General characteristics
- Class & type: Chamak class missile boat
- Displacement: 245 tons (full load)
- Length: 38.6 meters
- Beam: 7.6 meters
- Speed: 37+ knots
- Complement: 30
- Armament: 4 × SS-N-2A Styx AShM; 1 × SA-N-5 SAM; 2 × AK-230 30mm guns;

= INS Chamak =

Indian missile attack ship

INS Chamak (K95) (Glitter) was the lead vessel of her class of fast attack craft of the Indian Navy. The INS Chamak was first constructed throughout the 1970s, it had a displacement of 245 tons with its full load and measured about 38.6m long, it had a speed of over 37+ kts.

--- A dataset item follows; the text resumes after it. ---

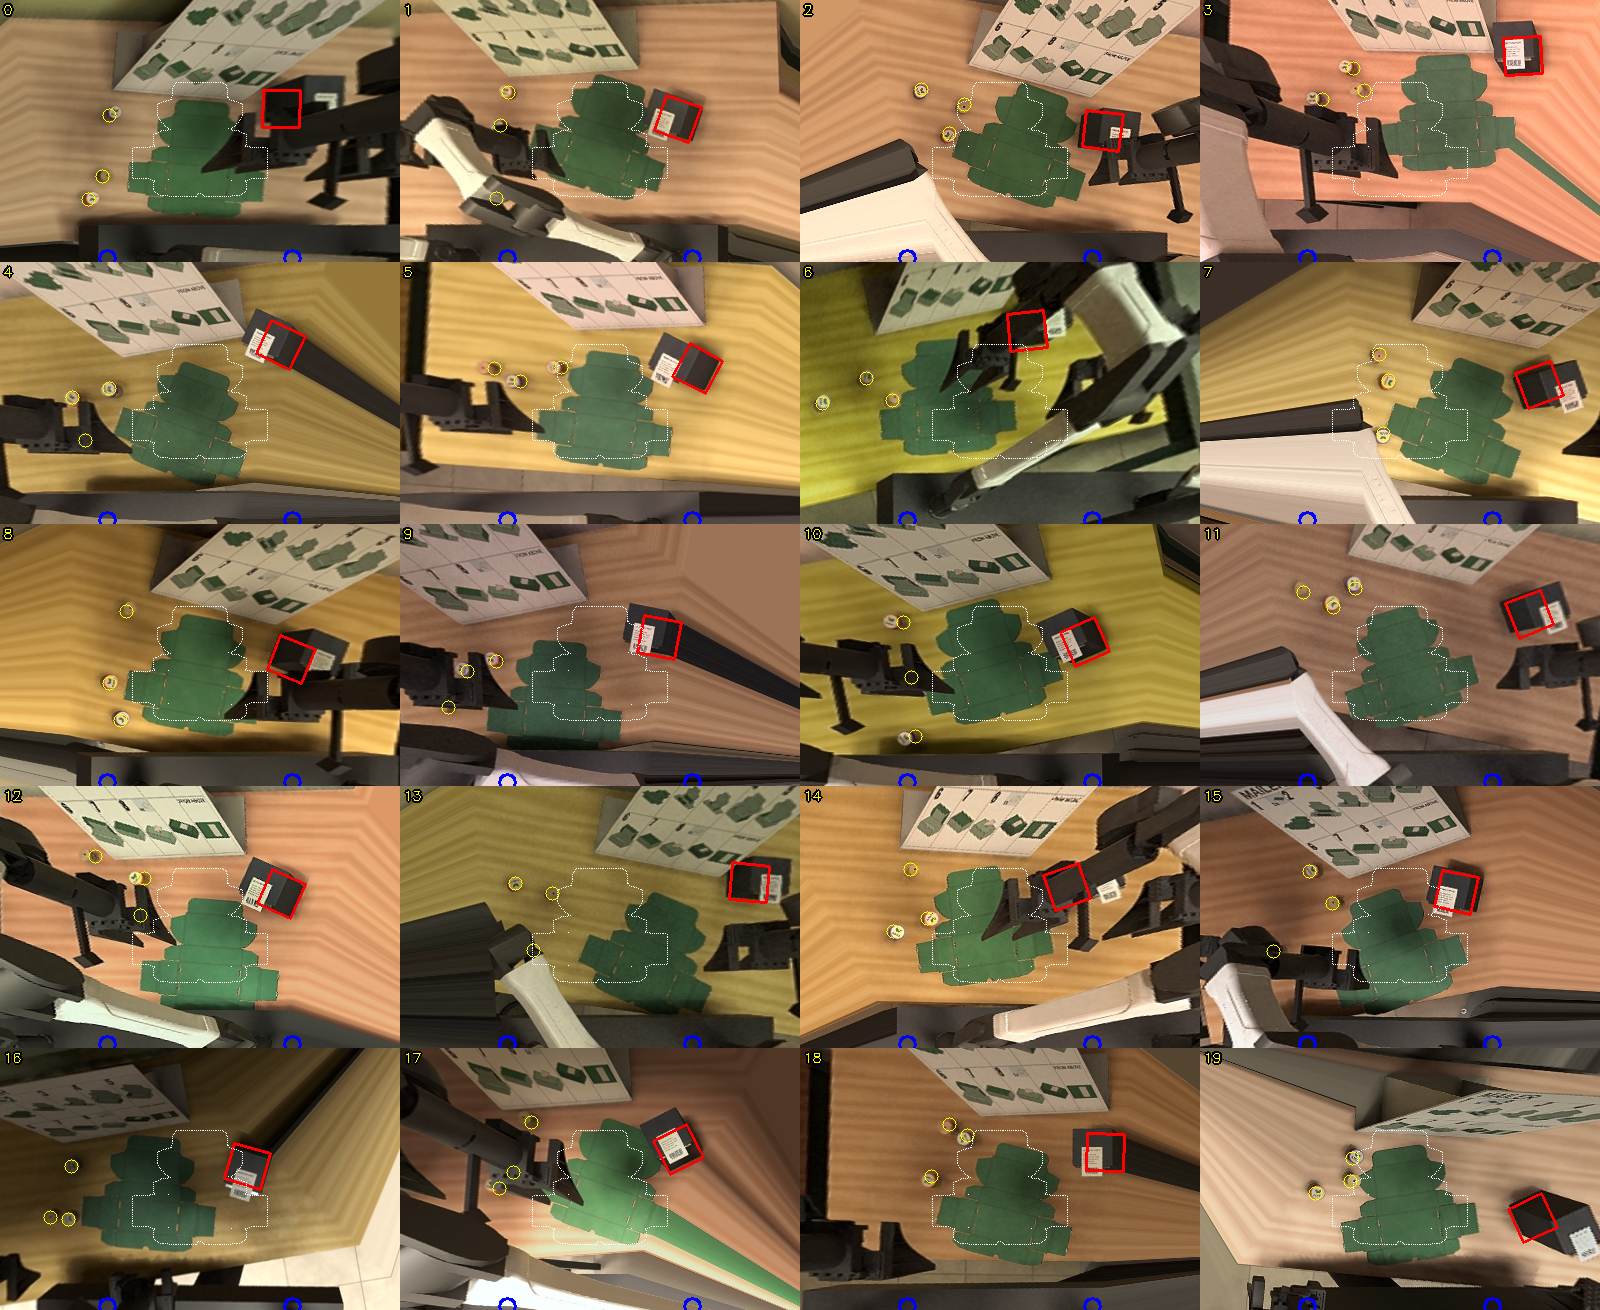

The INS Chamak was fully decommissioned on 5 May 2005 and was towed/sailed to Pune as a museum ship. INS Chamak was designed to be a modified version of the Project 205 Moskit-Class (Osa-class missile boats) of the Soviet Navy.

== Armaments ==
The INS Chamak was armed with a standard AK-230 30mm gun, commonly used as a sea-gun piece for typically less armored and less capable of open sea deployment vessels, it was armed with the SA-N-5 SAM system modified to be capable of sea-type deployment, and the SS-N-2A Styx (NATO Reporting Name: P-15 Termit) used for anti-ship deployments commonly used on weaker vessels, such as frigates and corvettes.